Monday, November 3, 2025

Book Tour ~ The Exchange and Other Calamities by Mallory McCartney

 




Horror / Collection

Date Published: 07-22-2025

Publisher: Anuci Press



Evil lurks in the darkness, clawing its way towards unsuspecting victims . . .


A woman living with fibromyalgia finds an artifact that unleashes a reality she never thought possible . . . at a steep price.


Two high school seniors take part in a tradition that brings them face-to-face with the monstrous truth behind a haunting, dark urban legend.


The face behind a popular YouTube ghost hunting show travels to the scene of a horrific event to find fresh horrors there.


Fate takes a bite out of a young woman who ventures into the wilderness to grieve her mother.
Best-selling author, Theo Anderson, takes part in a sleep study that turns her into the very thing she fears.


Hold your breath as you immerse yourself in five harrowing stories written by bestselling author, Mallory McCartney. Fans of her gripping Black Dawn series will be kept on the edge of their seat by this horror collection inspired by real life events!


“I shut the mirror with a click and froze. Fear dripped through me, starting at the crown of my head and dousing my body so completely, my mind went blank. A scream lodged firmly in my throat—I couldn’t utter a sound. Fire and ice raced through my veins, churning my stomach, and bile rose in my throat.

Fingers had appeared from thin air, and they grew and morphed into inky claws. They curled over my shoulder and gripped it hard. Then, with pallid skin, the rest of the intruder appeared.”

 

“The creature’s grip only hardened.

My eyes rolled back. My lungs screamed for oxygen, for release. In our reflection, which I caught in blurred moments, my face was purple, my mouth hanging open in a silent scream. The creature pulled me closer. Its other arm wrapped around my waist. Where before it had no defined eye sockets, there now sat two massive orbs.

And they burned red.”

 

“Something moved to my left. My steps faltered, and my response faded. It was the middle of the day, but in the hallway, the shadows deepened. On the wall in front of me, the painting was of a man wearing a collared shirt and a serious expression. His gaunt cheekbones made his eyes look more sunken. The bland yellow background with nothing in it drew the viewer in, but cast a greenish hue to the whole picture. He looked sick. The whole painting did.

My bottom lip trembled and I bit it so hard, the metallic taste of blood filled my mouth.
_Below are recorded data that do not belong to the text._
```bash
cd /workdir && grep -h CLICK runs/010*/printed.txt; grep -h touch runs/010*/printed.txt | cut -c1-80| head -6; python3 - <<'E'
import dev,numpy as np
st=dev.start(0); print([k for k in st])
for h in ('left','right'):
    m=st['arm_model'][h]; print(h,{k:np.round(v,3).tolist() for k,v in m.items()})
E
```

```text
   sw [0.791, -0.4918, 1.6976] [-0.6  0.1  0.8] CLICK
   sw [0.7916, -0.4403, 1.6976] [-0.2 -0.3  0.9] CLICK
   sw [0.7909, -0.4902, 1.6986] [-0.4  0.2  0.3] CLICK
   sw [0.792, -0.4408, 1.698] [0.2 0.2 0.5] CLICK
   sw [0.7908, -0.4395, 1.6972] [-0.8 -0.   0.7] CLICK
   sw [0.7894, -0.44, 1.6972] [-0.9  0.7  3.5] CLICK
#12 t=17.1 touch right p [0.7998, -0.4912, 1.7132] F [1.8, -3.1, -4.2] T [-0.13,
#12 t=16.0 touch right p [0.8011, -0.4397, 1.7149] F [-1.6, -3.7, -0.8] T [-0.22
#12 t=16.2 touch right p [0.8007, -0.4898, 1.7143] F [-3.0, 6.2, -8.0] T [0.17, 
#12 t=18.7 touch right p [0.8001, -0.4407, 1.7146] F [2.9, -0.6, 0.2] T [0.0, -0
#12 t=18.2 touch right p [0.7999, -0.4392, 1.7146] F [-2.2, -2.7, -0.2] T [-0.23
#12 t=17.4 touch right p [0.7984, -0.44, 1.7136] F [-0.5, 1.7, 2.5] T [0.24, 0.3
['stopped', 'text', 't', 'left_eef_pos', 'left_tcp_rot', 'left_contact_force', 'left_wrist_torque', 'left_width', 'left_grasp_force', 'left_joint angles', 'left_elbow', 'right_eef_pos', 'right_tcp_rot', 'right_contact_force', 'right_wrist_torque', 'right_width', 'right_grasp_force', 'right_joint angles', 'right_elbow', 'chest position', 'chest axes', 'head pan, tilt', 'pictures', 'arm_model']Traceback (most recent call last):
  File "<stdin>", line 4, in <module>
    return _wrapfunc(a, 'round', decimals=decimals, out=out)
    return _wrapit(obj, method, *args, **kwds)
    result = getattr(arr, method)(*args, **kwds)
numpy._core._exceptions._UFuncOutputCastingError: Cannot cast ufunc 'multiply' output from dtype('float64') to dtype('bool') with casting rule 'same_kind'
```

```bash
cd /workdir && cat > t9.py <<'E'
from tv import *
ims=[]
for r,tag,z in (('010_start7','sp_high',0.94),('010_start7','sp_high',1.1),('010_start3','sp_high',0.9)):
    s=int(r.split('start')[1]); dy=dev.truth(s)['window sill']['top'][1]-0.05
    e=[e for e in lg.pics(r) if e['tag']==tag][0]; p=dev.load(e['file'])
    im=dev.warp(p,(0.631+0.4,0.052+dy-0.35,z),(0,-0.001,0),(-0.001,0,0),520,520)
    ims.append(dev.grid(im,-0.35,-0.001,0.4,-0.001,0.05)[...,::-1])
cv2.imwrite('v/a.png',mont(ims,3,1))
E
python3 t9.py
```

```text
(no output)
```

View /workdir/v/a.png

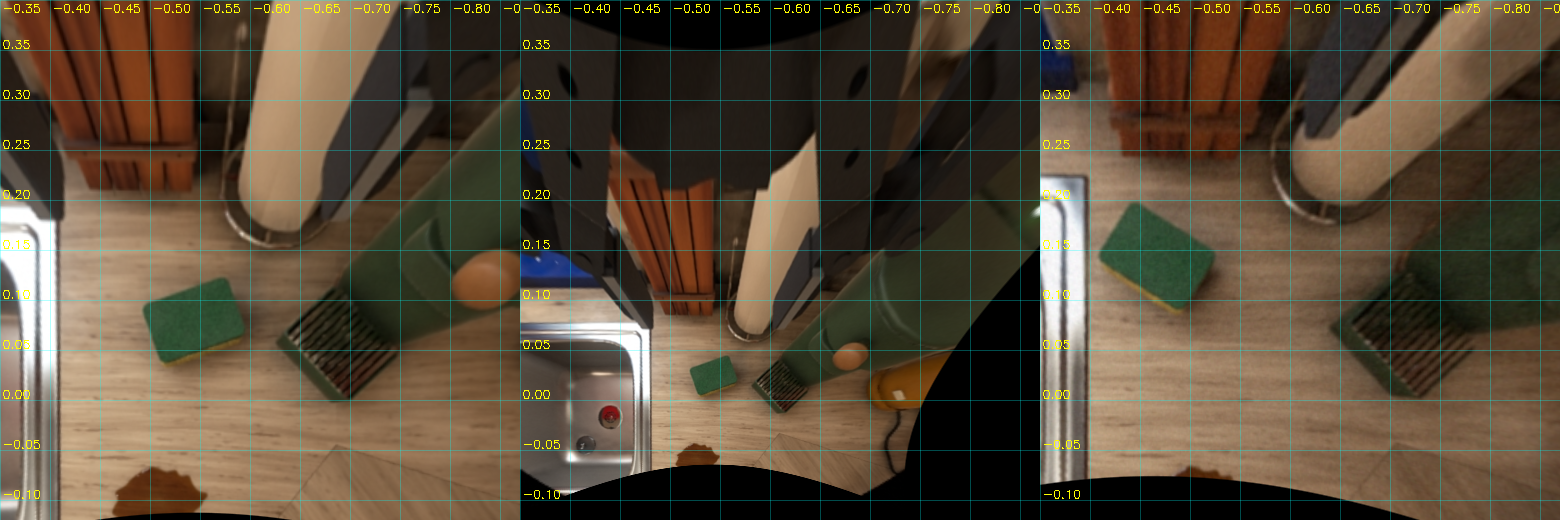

Stepping closer to the painting, I watched as blood—real blood—poured from this man’s eyes, words appearing to write themselves along his chest:

You are mine now.”

 

 

 

“And that simple fact was that was pure human instinct. I hadn’t wanted to be in pain every single day for the rest of my life. I hadn’t wanted to navigate my white blood cell count going up to a mono-level infection for absolutely no reason, or allergic reactions that no one could explain why it was happening. I hadn’t wanted to feel with every movement like shrapnel was embedded between every single joint in my body. And my days? An endless Groundhog Day, waking up feeling like I hadn’t slept since I first fell ill, trying to go through the once simple daily tasks but instead each feels like climbing a mountain, only to fall back asleep for most of the day. In a matter of months, I had become unemployable, had to leave my career, go on disability, which took six months of approval and that was working with a disability lawyer to convince the government I wasn’t working the system as people love to say. Six months without income for food, for anything.

I went from making a $50,000 salary a year to $14,000 a year when I did get approved.

I went from having friends, to not having any.

I went from enjoying my life, to having to dissociate so hard that frankly normal emotions I had locked down so hard because my reality wasn’t one I could come to terms with. I went from not seeing the doctor basically at all, to seeing mine every two weeks.

But it’s just fibromyalgia, right? It’s just all in people’s heads, right? It’s a made-up illness, right?

So yeah, I was fucking mad.”

 

“One by one, they sat in a semicircle around the board.

No. Had none of these idiots ever watched a horror movie? It was dangerous to use this here in this house.”

 

“Fear. It was the foul, bitter taste flooding my mouth, the ice that rippled out of my nerve endings. It coursed through me. I knew I was in danger, but all I could focus on was the girl. Her bloodied state, her jerky movements, her grin that held no kindness but a madness so defining, it held me within its grasp.”

 

““Then you missed catching this?” Bryson asked.

Yes, but I don’t know how, I thought before saying, “Yes.”

I didn’t need the red outline that popped up, and Bryson’s voice turned to a whine as he asked Drew questions. Because on the frozen screen, standing behind me in the corner of the room, was a looming shadowy figure.

The only clear feature was its razor-sharp grin.”

 


About the Author

 

 Mallory McCartney currently lives in Sarnia, Ontario with her husband, their dachshunds Link, and Leonard and their sphynx cats Luna, Legolas, Ivy and Lily. When she isn’t working on her next novel or reading, she can be found day dreaming about fantasy worlds or bingeing her favorite horror movies.